Much of the difference between rich and poor countries falls in the areas of getting “freedom from want”. Underlying many of their ills is a lack of respect for the law, a sort of mentality of circumstances dictating the way you do things.

Many of these countries never flourish because they are unable to get over the hump, never able to get thriving real businesses into place. It’s where micro-loan groups have often made the difference, helping people get legit and real businesses going even in the poorest of nations.

Is an all out IP struggle good for a poor country? Historically we know the answer is no, because it’s often the act of ignoring the rights of others outside of the country that lets them grow more quickly. Yet at the same time, many of the poorest countries stay that way in part due to a lack of respect for the law – from the top to the bottom of the country – thieving dictators and elected officials at one end, and street corner thugs at the other.

There is no perfect answer, but there is never an answer that says “ignore the rule of law”. That may be one of the areas that separates the richer from the poorer countries in the world.

PaulT (profile) says:

Re:

I think what he means is that, as odious as the DMCA is, there are at least safe harbour and other protections as well as technical provisions to allow exception to be added on a regular basis (although it’s debatable whether these really happen in practice). So, while no DMCA would definitely be better, the US still has it good compared to countries with no such protections, especially when you combine this with the first amendment.

Jake (profile) says:

Re:

Your comments assume that the “rule of law” is an universal constant. You are talking about a sovereign nation that makes its own laws, the premise of the comments about Malawi was whether or not that they should enact those laws in the first place. You assume that by having less strict IP laws that it leads to a situation where the “rule of law” is not followed, when in reality if the law does not exist in a country, whether people follow the mythical law or not is irreverent.

You can argue that there are international laws, but from the state of things today those are really more of suggestions.

Anonymous Coward says:

it’s about time something like this was released. there ought to be a lot more as well. anything that has proof that counters the ridiculous outpourings of the entertainment industries has got to be seen as a good thing. the industries have things too much their own way. they get to put out interviews on tv or reports in the press, but the anti-copyright groups are never given the ‘time of day’!

Bengie says:

Re:

The irony is the worst countries are the worst because of USA propaganda and extortion.

I fail to see how safe harbor helps the average citizen when the company hosting the data caves in from legal threats, which immediately removes free-speech in a free market sense.
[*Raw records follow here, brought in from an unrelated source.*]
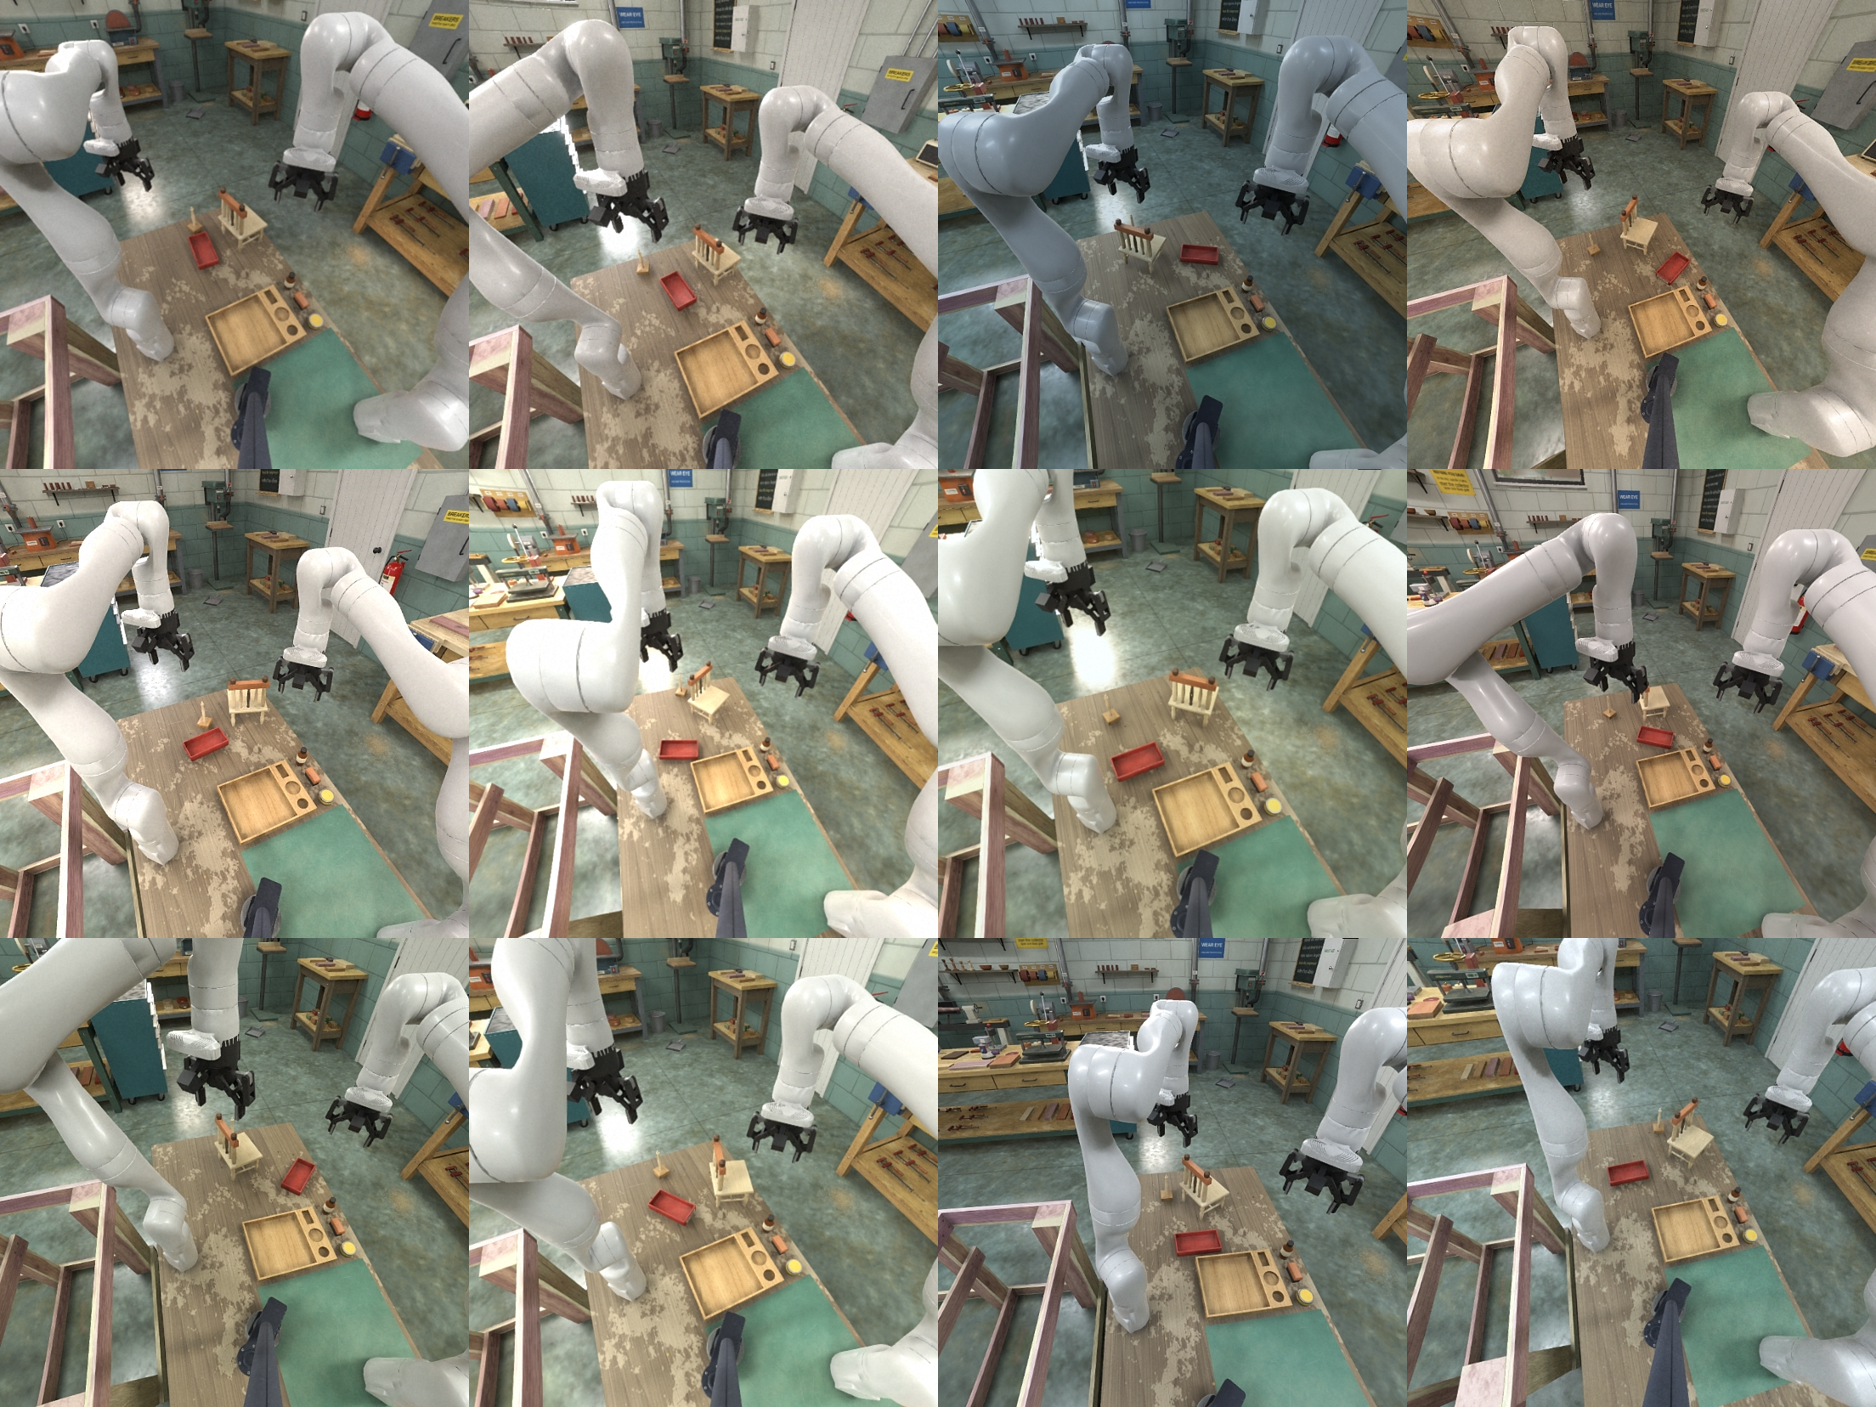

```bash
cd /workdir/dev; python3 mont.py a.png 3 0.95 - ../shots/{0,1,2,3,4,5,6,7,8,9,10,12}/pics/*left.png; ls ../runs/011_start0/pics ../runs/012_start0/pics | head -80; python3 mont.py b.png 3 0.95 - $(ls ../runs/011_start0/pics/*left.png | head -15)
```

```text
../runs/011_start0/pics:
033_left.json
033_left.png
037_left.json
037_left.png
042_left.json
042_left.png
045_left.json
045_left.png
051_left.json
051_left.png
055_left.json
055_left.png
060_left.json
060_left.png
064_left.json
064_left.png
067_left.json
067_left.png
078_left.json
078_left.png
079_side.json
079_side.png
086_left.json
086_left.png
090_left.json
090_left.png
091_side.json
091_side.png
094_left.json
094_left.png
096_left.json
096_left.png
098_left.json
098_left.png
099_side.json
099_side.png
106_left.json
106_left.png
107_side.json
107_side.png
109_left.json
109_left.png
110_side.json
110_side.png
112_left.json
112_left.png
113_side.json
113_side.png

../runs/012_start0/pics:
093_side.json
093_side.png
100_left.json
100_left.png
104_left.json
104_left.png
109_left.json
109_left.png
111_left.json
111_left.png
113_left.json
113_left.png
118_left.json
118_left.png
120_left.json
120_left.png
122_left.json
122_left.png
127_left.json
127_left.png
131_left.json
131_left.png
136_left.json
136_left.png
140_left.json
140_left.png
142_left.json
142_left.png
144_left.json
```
I do understand that the 1st Amend only applies to the government, but in this case, a 3rd party has monopolistic government granted powers, with which it threatens another company to remove another person’s free-speech.

So the government has given copyright holder’s government backed powers to squash free-speech. I don’t see how this isn’t a breach of the 1st amendment.

PaulT (profile) says:

Re:

“I fail to see how safe harbor helps the average citizen when the company hosting the data caves in from legal threats, which immediately removes free-speech in a free market sense.”

Indeed. The problem is with the way these protections are enforced rather than the protections themselves (e.g. take down demand from one 3rd party to another, no facility for countermeasure, defence or verification of claim before it’s taken down, incentive for service provider to blindly obey rather than challenge). The concept’s there in theory, but the current implementation favours the copyright holder rather too much.

“I don’t see how this isn’t a breach of the 1st amendment.”

I’m no legal scholar, so I can only guess. My take on this whole thing is that even if such defences can be hard to mount, at leas they’re there in the first place. As many Americans are keen to point out, most other countries don’t have free speech codified into law in any way similar to the first amendment. We can argue long and hard about how much free speech is practised in reality, but for the purposes of this study at least some protections are there.

urza9814 says:

Re:

The confusion I believe is due to the fact that this report is about what the law actually says, while what you read on Techdirt is about how the law is used. Fair use, for example — it’s still technically law, but anyone who tries to apply it gets sued and generally would go bankrupt defending themselves even if they were able to win. So sure, we have decent copyright laws — but that doesn’t really matter. The bullying tactics most commonly used by the rights holders don’t really depend on those laws.

Anonymous Coward says:

Re:

“incentive for service provider to blindly obey rather than challenge”

Not exactly true here Paul. There is plenty of incentive for a service provider to side with their clients, if their clients are in the right. The real issue these days is that most service providers have no idea who their clients are, have no way to communicate to them, and in the end, they have to follow the law because they have no way to know the true legal standing of the material subject to the DMCA notice.

As for the first amendment, Lessig has been grinding that ax for more than a decade, and every time he gets near court with it, the judges generally send him packing. Even though Mike may allude to it from time to time, there is really no legal contradiction between copyright and free speech, any more than there is a contradiction between property rights and the constitution.

You have to basically accept and understand that free speech, no matter how free, is still not unlimited or without restriction, as all rights must stand up to the test of how they affect and influence those rights as applied to others. It’s the old “your rights stop at my nose” or the tired but still servicable “FIRE” in the theater example. Your free speech rights are not unlimited and not without restriction. The protections granted are not greater than the rights granted to others.

PaulT (profile) says:

Re:

Ah, so you’ll just fling out a few excuses and pretend that everything is OK because people you don’t care about are destroyed in favour of the corporate dollar. Same as ever, move along…

The are a great many examples of where DMCA notices have taken down material from people who are well-known to the service provider, so don’t try that rubbish, either. The fact is that most companies have a great incentive to obey DMCA notices blindly, because the cost of even questioning the validity of the claim is too high. If there wasn’t why do you think the perjury penalty in the DMCA has never been applied (to my knowledge) despite the many, many examples of false takedown notices?

Anonymous Coward says:

Re:

I don’t know that the U.S. government really cares too much about how much the 99% like or hate them…keep in mind that, despite the fact that we support the government in a plethora of ways (whether we want to or not), we are meaningless peons to the political suits and powers-that-be. A massive upheaval, aka revolution, is needed to topple the control-freaks in Washington. The entire government needs to be wiped clean and restocked with new blood throughout, and let’s not even begin to think about the revision of policy that’s 400 years overdue. Until then, news like CISPA’s eventual passage, in this form or some other, will be commonplace…complaints on a Web site are just as meaningless as we are to our government unless ALL of us take our voices, opinions, and demands for true progress and change to places and people that matter.